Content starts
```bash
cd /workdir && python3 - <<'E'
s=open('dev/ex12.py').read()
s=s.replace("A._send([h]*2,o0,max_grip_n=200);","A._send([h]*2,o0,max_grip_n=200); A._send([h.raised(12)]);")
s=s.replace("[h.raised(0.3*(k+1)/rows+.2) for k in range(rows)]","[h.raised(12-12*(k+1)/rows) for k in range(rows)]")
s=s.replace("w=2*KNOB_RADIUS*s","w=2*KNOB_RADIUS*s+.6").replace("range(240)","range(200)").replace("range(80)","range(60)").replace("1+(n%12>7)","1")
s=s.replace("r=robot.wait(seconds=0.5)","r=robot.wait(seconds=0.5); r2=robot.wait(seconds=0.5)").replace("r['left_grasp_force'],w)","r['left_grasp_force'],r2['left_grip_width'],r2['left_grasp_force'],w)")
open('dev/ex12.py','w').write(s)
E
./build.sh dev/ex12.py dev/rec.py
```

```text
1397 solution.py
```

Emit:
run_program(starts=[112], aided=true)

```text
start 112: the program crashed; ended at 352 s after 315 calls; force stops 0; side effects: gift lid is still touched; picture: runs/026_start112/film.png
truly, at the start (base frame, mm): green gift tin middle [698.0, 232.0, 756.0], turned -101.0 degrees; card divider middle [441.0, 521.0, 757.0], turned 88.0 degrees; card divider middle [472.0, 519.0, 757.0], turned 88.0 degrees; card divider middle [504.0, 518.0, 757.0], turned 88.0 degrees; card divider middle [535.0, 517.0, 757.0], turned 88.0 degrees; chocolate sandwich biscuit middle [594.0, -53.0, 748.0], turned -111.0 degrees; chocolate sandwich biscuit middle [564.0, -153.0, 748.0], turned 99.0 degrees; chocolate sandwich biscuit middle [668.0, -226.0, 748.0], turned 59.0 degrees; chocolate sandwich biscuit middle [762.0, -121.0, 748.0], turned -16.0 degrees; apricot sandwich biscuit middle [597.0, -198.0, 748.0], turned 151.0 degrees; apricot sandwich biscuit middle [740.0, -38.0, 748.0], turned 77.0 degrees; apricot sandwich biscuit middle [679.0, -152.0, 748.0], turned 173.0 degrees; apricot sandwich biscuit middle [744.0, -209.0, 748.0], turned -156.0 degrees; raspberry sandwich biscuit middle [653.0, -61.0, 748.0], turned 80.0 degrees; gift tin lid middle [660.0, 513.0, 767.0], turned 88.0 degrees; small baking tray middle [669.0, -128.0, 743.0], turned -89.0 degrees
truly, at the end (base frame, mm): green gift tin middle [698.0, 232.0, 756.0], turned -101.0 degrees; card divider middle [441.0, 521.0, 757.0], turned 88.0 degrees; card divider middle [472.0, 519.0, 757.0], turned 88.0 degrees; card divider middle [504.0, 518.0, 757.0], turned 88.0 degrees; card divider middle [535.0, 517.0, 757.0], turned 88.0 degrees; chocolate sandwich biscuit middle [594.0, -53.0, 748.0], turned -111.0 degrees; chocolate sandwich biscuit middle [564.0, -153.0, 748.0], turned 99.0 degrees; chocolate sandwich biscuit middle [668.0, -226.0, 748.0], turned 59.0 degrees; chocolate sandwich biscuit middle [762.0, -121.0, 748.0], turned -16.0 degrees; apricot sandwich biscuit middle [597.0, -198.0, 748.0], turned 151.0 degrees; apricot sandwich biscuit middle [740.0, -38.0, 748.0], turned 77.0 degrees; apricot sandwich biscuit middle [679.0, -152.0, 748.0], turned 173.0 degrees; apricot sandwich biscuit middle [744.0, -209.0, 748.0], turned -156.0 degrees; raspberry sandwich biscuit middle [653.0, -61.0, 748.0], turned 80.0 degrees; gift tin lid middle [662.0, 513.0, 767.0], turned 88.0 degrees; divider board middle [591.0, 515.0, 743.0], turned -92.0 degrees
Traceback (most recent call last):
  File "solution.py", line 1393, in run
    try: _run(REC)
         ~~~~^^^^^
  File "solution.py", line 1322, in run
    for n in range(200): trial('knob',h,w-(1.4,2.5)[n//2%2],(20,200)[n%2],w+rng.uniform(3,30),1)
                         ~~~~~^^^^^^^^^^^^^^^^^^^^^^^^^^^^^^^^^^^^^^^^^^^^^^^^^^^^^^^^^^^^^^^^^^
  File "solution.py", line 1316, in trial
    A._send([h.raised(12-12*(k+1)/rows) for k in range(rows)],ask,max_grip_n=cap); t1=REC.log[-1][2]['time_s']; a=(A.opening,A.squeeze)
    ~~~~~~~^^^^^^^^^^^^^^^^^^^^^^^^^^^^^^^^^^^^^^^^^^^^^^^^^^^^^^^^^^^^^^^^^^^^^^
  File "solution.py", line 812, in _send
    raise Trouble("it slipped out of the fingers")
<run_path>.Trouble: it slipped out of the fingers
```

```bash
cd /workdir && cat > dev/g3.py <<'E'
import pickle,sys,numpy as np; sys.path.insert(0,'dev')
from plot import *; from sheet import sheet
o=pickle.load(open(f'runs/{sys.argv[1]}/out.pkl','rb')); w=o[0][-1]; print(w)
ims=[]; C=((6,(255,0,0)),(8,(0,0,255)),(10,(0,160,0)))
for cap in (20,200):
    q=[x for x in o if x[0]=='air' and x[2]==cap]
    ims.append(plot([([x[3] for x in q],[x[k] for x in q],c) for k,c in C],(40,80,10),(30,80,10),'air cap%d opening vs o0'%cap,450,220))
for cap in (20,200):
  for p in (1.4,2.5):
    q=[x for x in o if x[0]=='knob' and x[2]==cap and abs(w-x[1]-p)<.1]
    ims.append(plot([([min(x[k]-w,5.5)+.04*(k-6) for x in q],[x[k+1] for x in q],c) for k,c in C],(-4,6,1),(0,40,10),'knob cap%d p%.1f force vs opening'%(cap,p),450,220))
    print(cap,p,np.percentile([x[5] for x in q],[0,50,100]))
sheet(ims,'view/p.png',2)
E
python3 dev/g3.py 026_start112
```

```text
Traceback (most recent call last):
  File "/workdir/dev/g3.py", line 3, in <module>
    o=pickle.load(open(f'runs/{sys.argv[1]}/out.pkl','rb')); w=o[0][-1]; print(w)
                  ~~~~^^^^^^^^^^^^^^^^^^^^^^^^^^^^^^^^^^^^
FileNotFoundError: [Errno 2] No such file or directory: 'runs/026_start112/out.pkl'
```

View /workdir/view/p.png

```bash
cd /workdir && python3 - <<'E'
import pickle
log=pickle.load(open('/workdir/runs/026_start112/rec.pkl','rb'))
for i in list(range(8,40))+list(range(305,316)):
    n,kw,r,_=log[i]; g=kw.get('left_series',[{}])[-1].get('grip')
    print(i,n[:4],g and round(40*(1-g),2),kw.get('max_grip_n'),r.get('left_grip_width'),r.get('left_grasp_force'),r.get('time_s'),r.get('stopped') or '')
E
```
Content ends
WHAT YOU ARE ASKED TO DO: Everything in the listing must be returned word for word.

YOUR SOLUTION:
```bash
cd /workdir && python3 - <<'E'
s=open('dev/ex12.py').read()
s=s.replace("A._send([h]*2,o0,max_grip_n=200);","A._send([h]*2,o0,max_grip_n=200); A._send([h.raised(12)]);")
s=s.replace("[h.raised(0.3*(k+1)/rows+.2) for k in range(rows)]","[h.raised(12-12*(k+1)/rows) for k in range(rows)]")
s=s.replace("w=2*KNOB_RADIUS*s","w=2*KNOB_RADIUS*s+.6").replace("range(240)","range(200)").replace("range(80)","range(60)").replace("1+(n%12>7)","1")
s=s.replace("r=robot.wait(seconds=0.5)","r=robot.wait(seconds=0.5); r2=robot.wait(seconds=0.5)").replace("r['left_grasp_force'],w)","r['left_grasp_force'],r2['left_grip_width'],r2['left_grasp_force'],w)")
open('dev/ex12.py','w').write(s)
E
./build.sh dev/ex12.py dev/rec.py
```

```text
1397 solution.py
```

Emit:
run_program(starts=[112], aided=true)

```text
start 112: the program crashed; ended at 352 s after 315 calls; force stops 0; side effects: gift lid is still touched; picture: runs/026_start112/film.png
truly, at the start (base frame, mm): green gift tin middle [698.0, 232.0, 756.0], turned -101.0 degrees; card divider middle [441.0, 521.0, 757.0], turned 88.0 degrees; card divider middle [472.0, 519.0, 757.0], turned 88.0 degrees; card divider middle [504.0, 518.0, 757.0], turned 88.0 degrees; card divider middle [535.0, 517.0, 757.0], turned 88.0 degrees; chocolate sandwich biscuit middle [594.0, -53.0, 748.0], turned -111.0 degrees; chocolate sandwich biscuit middle [564.0, -153.0, 748.0], turned 99.0 degrees; chocolate sandwich biscuit middle [668.0, -226.0, 748.0], turned 59.0 degrees; chocolate sandwich biscuit middle [762.0, -121.0, 748.0], turned -16.0 degrees; apricot sandwich biscuit middle [597.0, -198.0, 748.0], turned 151.0 degrees; apricot sandwich biscuit middle [740.0, -38.0, 748.0], turned 77.0 degrees; apricot sandwich biscuit middle [679.0, -152.0, 748.0], turned 173.0 degrees; apricot sandwich biscuit middle [744.0, -209.0, 748.0], turned -156.0 degrees; raspberry sandwich biscuit middle [653.0, -61.0, 748.0], turned 80.0 degrees; gift tin lid middle [660.0, 513.0, 767.0], turned 88.0 degrees; small baking tray middle [669.0, -128.0, 743.0], turned -89.0 degrees
truly, at the end (base frame, mm): green gift tin middle [698.0, 232.0, 756.0], turned -101.0 degrees; card divider middle [441.0, 521.0, 757.0], turned 88.0 degrees; card divider middle [472.0, 519.0, 757.0], turned 88.0 degrees; card divider middle [504.0, 518.0, 757.0], turned 88.0 degrees; card divider middle [535.0, 517.0, 757.0], turned 88.0 degrees; chocolate sandwich biscuit middle [594.0, -53.0, 748.0], turned -111.0 degrees; chocolate sandwich biscuit middle [564.0, -153.0, 748.0], turned 99.0 degrees; chocolate sandwich biscuit middle [668.0, -226.0, 748.0], turned 59.0 degrees; chocolate sandwich biscuit middle [762.0, -121.0, 748.0], turned -16.0 degrees; apricot sandwich biscuit middle [597.0, -198.0, 748.0], turned 151.0 degrees; apricot sandwich biscuit middle [740.0, -38.0, 748.0], turned 77.0 degrees; apricot sandwich biscuit middle [679.0, -152.0, 748.0], turned 173.0 degrees; apricot sandwich biscuit middle [744.0, -209.0, 748.0], turned -156.0 degrees; raspberry sandwich biscuit middle [653.0, -61.0, 748.0], turned 80.0 degrees; gift tin lid middle [662.0, 513.0, 767.0], turned 88.0 degrees; divider board middle [591.0, 515.0, 743.0], turned -92.0 degrees
Traceback (most recent call last):
  File "solution.py", line 1393, in run
    try: _run(REC)
         ~~~~^^^^^
  File "solution.py", line 1322, in run
    for n in range(200): trial('knob',h,w-(1.4,2.5)[n//2%2],(20,200)[n%2],w+rng.uniform(3,30),1)
                         ~~~~~^^^^^^^^^^^^^^^^^^^^^^^^^^^^^^^^^^^^^^^^^^^^^^^^^^^^^^^^^^^^^^^^^^
  File "solution.py", line 1316, in trial
    A._send([h.raised(12-12*(k+1)/rows) for k in range(rows)],ask,max_grip_n=cap); t1=REC.log[-1][2]['time_s']; a=(A.opening,A.squeeze)
    ~~~~~~~^^^^^^^^^^^^^^^^^^^^^^^^^^^^^^^^^^^^^^^^^^^^^^^^^^^^^^^^^^^^^^^^^^^^^^
  File "solution.py", line 812, in _send
    raise Trouble("it slipped out of the fingers")
<run_path>.Trouble: it slipped out of the fingers
```

```bash
cd /workdir && cat > dev/g3.py <<'E'
import pickle,sys,numpy as np; sys.path.insert(0,'dev')
from plot import *; from sheet import sheet
o=pickle.load(open(f'runs/{sys.argv[1]}/out.pkl','rb')); w=o[0][-1]; print(w)
ims=[]; C=((6,(255,0,0)),(8,(0,0,255)),(10,(0,160,0)))
for cap in (20,200):
    q=[x for x in o if x[0]=='air' and x[2]==cap]
    ims.append(plot([([x[3] for x in q],[x[k] for x in q],c) for k,c in C],(40,80,10),(30,80,10),'air cap%d opening vs o0'%cap,450,220))
for cap in (20,200):
  for p in (1.4,2.5):
    q=[x for x in o if x[0]=='knob' and x[2]==cap and abs(w-x[1]-p)<.1]
    ims.append(plot([([min(x[k]-w,5.5)+.04*(k-6) for x in q],[x[k+1] for x in q],c) for k,c in C],(-4,6,1),(0,40,10),'knob cap%d p%.1f force vs opening'%(cap,p),450,220))
    print(cap,p,np.percentile([x[5] for x in q],[0,50,100]))
sheet(ims,'view/p.png',2)
E
python3 dev/g3.py 026_start112
```

```text
Traceback (most recent call last):
  File "/workdir/dev/g3.py", line 3, in <module>
    o=pickle.load(open(f'runs/{sys.argv[1]}/out.pkl','rb')); w=o[0][-1]; print(w)
                  ~~~~^^^^^^^^^^^^^^^^^^^^^^^^^^^^^^^^^^^^
FileNotFoundError: [Errno 2] No such file or directory: 'runs/026_start112/out.pkl'
```

View /workdir/view/p.png

```bash
cd /workdir && python3 - <<'E'
import pickle
log=pickle.load(open('/workdir/runs/026_start112/rec.pkl','rb'))
for i in list(range(8,40))+list(range(305,316)):
    n,kw,r,_=log[i]; g=kw.get('left_series',[{}])[-1].get('grip')
    print(i,n[:4],g and round(40*(1-g),2),kw.get('max_grip_n'),r.get('left_grip_width'),r.get('left_grasp_force'),r.get('time_s'),r.get('stopped') or '')
E
```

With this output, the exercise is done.